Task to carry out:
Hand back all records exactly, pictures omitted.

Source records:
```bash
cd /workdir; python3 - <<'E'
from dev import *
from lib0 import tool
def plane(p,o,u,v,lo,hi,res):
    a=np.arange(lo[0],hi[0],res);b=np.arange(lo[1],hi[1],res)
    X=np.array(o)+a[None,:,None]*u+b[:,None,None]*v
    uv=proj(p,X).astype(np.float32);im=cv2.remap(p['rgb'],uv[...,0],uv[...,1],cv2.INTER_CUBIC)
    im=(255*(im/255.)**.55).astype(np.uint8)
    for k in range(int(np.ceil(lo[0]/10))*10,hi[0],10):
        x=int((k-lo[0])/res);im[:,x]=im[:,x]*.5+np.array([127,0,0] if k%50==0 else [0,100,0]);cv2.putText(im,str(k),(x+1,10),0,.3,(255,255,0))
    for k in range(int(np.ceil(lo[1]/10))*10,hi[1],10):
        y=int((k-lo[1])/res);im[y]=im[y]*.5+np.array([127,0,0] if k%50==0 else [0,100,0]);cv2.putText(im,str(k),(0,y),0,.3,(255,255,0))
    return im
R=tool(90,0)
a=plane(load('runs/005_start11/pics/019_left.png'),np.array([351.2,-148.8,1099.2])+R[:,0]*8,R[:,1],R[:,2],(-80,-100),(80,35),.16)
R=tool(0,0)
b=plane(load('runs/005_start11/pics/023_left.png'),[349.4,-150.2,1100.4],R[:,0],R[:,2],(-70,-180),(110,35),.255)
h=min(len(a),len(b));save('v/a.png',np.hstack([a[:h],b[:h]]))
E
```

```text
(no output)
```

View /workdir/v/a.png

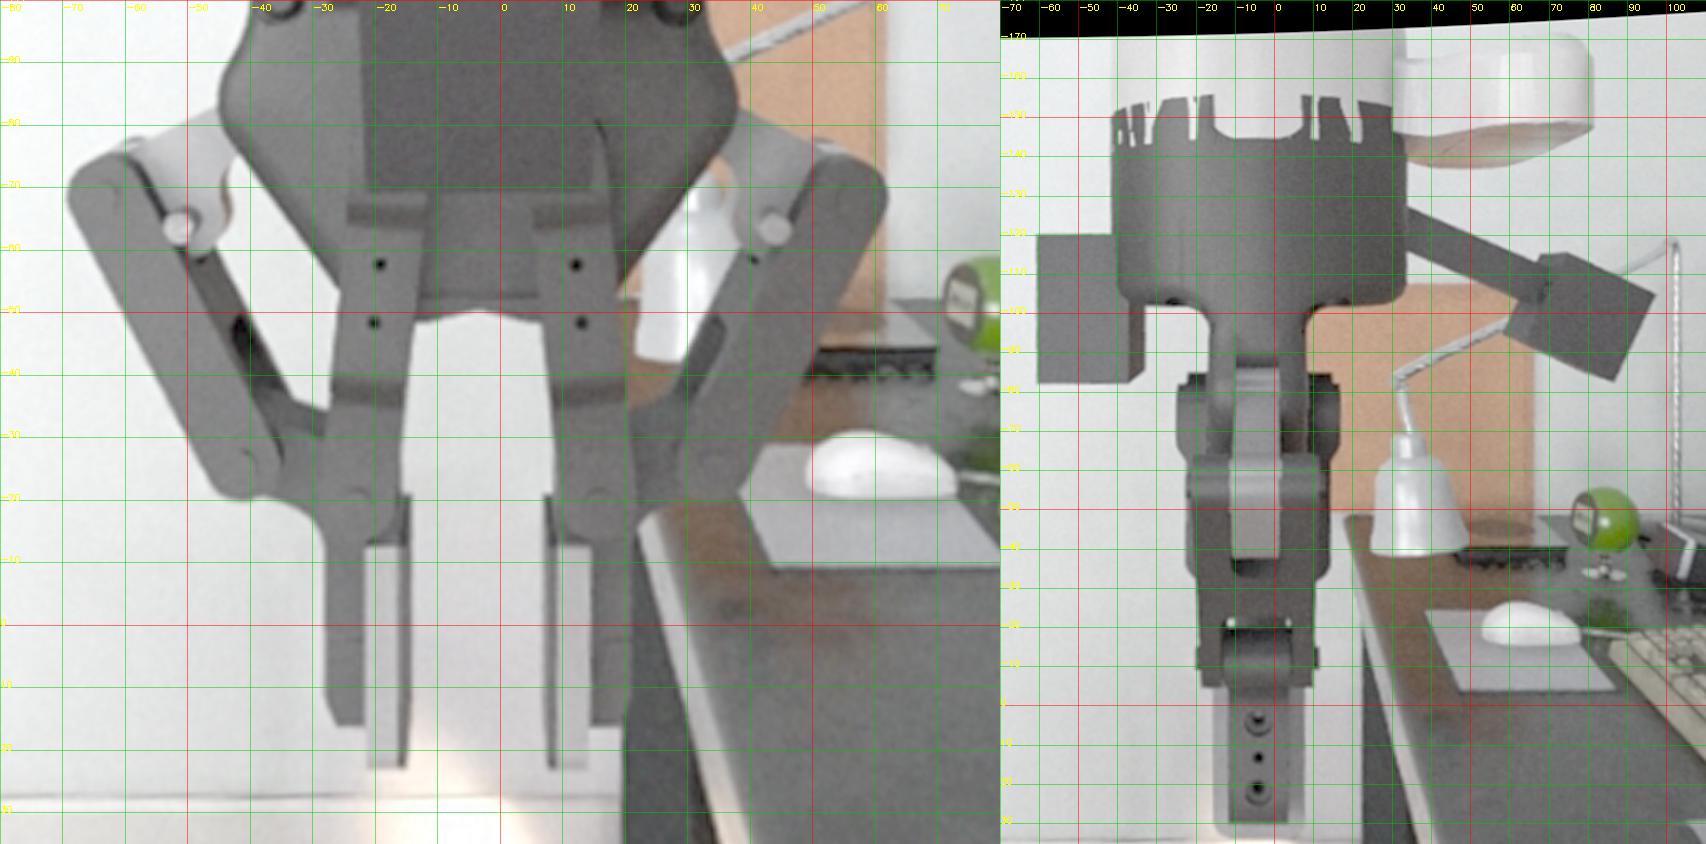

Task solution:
```bash
cd /workdir; python3 - <<'E'
from dev import *
from lib0 import tool
def plane(p,o,u,v,lo,hi,res):
    a=np.arange(lo[0],hi[0],res);b=np.arange(lo[1],hi[1],res)
    X=np.array(o)+a[None,:,None]*u+b[:,None,None]*v
    uv=proj(p,X).astype(np.float32);im=cv2.remap(p['rgb'],uv[...,0],uv[...,1],cv2.INTER_CUBIC)
    im=(255*(im/255.)**.55).astype(np.uint8)
    for k in range(int(np.ceil(lo[0]/10))*10,hi[0],10):
        x=int((k-lo[0])/res);im[:,x]=im[:,x]*.5+np.array([127,0,0] if k%50==0 else [0,100,0]);cv2.putText(im,str(k),(x+1,10),0,.3,(255,255,0))
    for k in range(int(np.ceil(lo[1]/10))*10,hi[1],10):
        y=int((k-lo[1])/res);im[y]=im[y]*.5+np.array([127,0,0] if k%50==0 else [0,100,0]);cv2.putText(im,str(k),(0,y),0,.3,(255,255,0))
    return im
R=tool(90,0)
a=plane(load('runs/005_start11/pics/019_left.png'),np.array([351.2,-148.8,1099.2])+R[:,0]*8,R[:,1],R[:,2],(-80,-100),(80,35),.16)
R=tool(0,0)
b=plane(load('runs/005_start11/pics/023_left.png'),[349.4,-150.2,1100.4],R[:,0],R[:,2],(-70,-180),(110,35),.255)
h=min(len(a),len(b));save('v/a.png',np.hstack([a[:h],b[:h]]))
E
```

```text
(no output)
```

View /workdir/v/a.png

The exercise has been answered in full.